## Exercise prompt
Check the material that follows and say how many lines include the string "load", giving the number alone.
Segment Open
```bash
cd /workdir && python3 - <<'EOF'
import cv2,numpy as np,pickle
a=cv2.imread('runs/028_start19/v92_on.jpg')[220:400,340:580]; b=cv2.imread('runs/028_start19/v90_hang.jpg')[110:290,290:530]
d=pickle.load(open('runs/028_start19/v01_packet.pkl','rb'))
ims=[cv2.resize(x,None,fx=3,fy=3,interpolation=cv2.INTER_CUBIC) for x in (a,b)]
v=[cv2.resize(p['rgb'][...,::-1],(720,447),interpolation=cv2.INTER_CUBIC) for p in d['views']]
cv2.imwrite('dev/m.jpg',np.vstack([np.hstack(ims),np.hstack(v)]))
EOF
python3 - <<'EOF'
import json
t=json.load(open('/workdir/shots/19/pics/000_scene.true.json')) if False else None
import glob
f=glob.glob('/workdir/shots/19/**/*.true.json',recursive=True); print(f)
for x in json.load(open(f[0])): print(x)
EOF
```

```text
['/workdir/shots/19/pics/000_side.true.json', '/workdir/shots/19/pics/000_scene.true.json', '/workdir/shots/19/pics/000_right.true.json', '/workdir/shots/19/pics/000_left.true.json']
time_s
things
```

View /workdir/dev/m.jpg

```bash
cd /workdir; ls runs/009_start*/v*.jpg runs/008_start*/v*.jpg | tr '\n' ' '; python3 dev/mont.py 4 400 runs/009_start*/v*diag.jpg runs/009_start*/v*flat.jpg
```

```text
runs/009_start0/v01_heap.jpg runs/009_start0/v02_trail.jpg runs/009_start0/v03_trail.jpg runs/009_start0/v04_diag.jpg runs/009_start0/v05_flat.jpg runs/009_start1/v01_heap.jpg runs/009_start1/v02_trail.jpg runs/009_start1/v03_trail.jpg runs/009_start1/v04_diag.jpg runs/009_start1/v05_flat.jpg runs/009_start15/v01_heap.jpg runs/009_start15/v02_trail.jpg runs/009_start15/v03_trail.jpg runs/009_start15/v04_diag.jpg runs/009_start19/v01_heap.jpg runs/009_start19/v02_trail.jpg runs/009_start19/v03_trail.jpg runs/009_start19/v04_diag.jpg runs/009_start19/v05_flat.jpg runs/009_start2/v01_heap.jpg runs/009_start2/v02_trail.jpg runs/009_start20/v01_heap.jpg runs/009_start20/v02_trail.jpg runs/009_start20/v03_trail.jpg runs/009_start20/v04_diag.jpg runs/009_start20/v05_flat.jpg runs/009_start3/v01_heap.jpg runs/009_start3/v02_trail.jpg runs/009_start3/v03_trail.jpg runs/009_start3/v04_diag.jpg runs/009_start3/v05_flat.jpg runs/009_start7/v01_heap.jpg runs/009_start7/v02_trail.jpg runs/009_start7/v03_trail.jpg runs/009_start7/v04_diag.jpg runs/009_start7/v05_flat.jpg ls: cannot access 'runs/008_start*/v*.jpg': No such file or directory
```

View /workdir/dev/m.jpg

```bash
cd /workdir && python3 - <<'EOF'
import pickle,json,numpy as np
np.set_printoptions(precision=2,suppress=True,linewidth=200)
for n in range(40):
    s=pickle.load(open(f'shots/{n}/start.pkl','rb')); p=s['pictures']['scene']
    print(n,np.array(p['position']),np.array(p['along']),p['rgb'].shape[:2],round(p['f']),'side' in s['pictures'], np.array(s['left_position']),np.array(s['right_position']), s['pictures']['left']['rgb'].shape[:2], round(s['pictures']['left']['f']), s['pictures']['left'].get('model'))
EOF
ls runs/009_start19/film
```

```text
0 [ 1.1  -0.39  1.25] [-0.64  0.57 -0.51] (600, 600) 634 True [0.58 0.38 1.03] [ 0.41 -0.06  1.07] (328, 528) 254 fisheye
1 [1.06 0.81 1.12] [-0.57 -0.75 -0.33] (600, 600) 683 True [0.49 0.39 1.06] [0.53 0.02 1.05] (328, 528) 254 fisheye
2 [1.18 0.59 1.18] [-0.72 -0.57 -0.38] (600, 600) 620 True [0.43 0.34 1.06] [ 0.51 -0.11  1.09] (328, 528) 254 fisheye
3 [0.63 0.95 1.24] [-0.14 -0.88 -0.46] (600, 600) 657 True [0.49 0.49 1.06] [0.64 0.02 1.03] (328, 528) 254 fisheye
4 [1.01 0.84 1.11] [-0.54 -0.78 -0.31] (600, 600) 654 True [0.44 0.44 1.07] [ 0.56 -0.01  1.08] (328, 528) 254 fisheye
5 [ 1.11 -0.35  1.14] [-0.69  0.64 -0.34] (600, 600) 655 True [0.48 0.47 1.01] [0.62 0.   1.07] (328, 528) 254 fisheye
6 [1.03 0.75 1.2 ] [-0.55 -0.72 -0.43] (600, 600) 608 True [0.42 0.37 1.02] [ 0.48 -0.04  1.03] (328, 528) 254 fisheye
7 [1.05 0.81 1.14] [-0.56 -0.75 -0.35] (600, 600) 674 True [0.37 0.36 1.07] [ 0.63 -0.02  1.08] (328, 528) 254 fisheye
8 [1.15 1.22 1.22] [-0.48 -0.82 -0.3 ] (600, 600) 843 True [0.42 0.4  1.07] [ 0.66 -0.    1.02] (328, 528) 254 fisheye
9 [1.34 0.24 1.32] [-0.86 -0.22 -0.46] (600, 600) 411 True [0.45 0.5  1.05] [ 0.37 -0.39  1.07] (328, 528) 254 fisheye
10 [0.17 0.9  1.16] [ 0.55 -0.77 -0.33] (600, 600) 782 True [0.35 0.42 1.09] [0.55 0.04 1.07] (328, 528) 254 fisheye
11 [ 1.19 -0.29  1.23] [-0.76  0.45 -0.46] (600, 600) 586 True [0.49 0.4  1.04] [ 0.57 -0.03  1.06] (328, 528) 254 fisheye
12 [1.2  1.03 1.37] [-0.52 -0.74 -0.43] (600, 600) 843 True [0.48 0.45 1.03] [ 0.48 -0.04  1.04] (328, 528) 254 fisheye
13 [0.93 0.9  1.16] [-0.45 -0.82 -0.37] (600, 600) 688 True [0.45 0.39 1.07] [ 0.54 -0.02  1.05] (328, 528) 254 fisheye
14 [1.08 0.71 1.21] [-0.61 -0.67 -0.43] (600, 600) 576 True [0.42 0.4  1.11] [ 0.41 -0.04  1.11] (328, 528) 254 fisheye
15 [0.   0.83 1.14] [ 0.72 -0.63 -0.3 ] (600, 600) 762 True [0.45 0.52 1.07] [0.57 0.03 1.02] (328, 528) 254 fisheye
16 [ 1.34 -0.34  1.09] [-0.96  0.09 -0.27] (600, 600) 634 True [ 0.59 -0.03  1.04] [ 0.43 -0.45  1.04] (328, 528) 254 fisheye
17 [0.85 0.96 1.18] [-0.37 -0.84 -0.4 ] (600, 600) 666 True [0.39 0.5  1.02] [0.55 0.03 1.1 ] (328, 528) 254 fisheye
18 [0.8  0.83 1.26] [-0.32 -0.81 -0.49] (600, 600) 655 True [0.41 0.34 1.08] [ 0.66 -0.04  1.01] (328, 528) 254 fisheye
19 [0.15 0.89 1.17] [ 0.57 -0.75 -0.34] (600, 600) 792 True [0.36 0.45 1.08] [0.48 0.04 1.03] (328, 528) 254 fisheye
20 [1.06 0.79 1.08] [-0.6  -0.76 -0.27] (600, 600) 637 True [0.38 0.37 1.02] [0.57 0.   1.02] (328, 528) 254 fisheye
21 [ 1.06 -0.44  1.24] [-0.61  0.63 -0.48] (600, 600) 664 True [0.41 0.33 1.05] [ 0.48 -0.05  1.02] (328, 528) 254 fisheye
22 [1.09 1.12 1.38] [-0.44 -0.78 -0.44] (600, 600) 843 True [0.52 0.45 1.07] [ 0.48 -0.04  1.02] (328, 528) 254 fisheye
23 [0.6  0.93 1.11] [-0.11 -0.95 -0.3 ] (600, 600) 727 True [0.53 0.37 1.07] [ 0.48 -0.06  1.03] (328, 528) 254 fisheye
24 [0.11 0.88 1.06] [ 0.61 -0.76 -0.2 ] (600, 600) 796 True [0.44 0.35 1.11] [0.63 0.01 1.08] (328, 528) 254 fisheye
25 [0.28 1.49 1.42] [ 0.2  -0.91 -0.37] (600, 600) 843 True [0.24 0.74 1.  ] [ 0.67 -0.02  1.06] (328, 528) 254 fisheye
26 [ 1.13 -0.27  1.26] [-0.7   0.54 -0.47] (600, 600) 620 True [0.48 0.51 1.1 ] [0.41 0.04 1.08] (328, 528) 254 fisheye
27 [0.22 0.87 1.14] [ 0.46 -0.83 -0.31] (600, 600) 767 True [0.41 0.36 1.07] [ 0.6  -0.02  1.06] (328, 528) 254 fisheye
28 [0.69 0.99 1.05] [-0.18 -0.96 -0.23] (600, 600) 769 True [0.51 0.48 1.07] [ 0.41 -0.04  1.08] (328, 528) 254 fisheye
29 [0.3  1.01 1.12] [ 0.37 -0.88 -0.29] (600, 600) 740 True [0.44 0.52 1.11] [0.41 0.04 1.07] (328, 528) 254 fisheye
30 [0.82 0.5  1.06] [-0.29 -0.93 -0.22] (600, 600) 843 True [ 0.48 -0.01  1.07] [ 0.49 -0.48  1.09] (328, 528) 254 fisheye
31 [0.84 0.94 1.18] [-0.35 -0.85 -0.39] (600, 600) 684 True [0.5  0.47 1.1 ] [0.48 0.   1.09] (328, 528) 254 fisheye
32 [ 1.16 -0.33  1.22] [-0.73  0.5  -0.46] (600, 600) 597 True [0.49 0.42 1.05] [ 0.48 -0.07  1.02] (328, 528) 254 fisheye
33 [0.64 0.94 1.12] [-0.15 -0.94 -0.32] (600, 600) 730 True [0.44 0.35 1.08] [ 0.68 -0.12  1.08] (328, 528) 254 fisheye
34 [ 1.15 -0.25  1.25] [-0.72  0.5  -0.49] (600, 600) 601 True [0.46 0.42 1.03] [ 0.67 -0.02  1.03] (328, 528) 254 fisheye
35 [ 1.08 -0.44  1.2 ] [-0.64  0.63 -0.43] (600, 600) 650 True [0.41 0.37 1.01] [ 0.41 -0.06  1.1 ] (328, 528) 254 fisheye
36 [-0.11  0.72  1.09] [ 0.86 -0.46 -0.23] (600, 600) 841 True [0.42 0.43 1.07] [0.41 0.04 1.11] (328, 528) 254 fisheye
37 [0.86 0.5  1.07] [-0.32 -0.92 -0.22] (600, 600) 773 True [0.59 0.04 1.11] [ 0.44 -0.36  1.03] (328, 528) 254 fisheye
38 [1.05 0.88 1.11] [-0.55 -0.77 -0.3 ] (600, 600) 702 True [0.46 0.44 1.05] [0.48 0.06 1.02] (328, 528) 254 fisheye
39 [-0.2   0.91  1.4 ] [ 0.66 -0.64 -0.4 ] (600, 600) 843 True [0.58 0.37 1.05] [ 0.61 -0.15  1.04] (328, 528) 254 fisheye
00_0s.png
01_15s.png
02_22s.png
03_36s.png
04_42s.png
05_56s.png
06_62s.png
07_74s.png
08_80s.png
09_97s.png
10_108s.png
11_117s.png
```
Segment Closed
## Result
4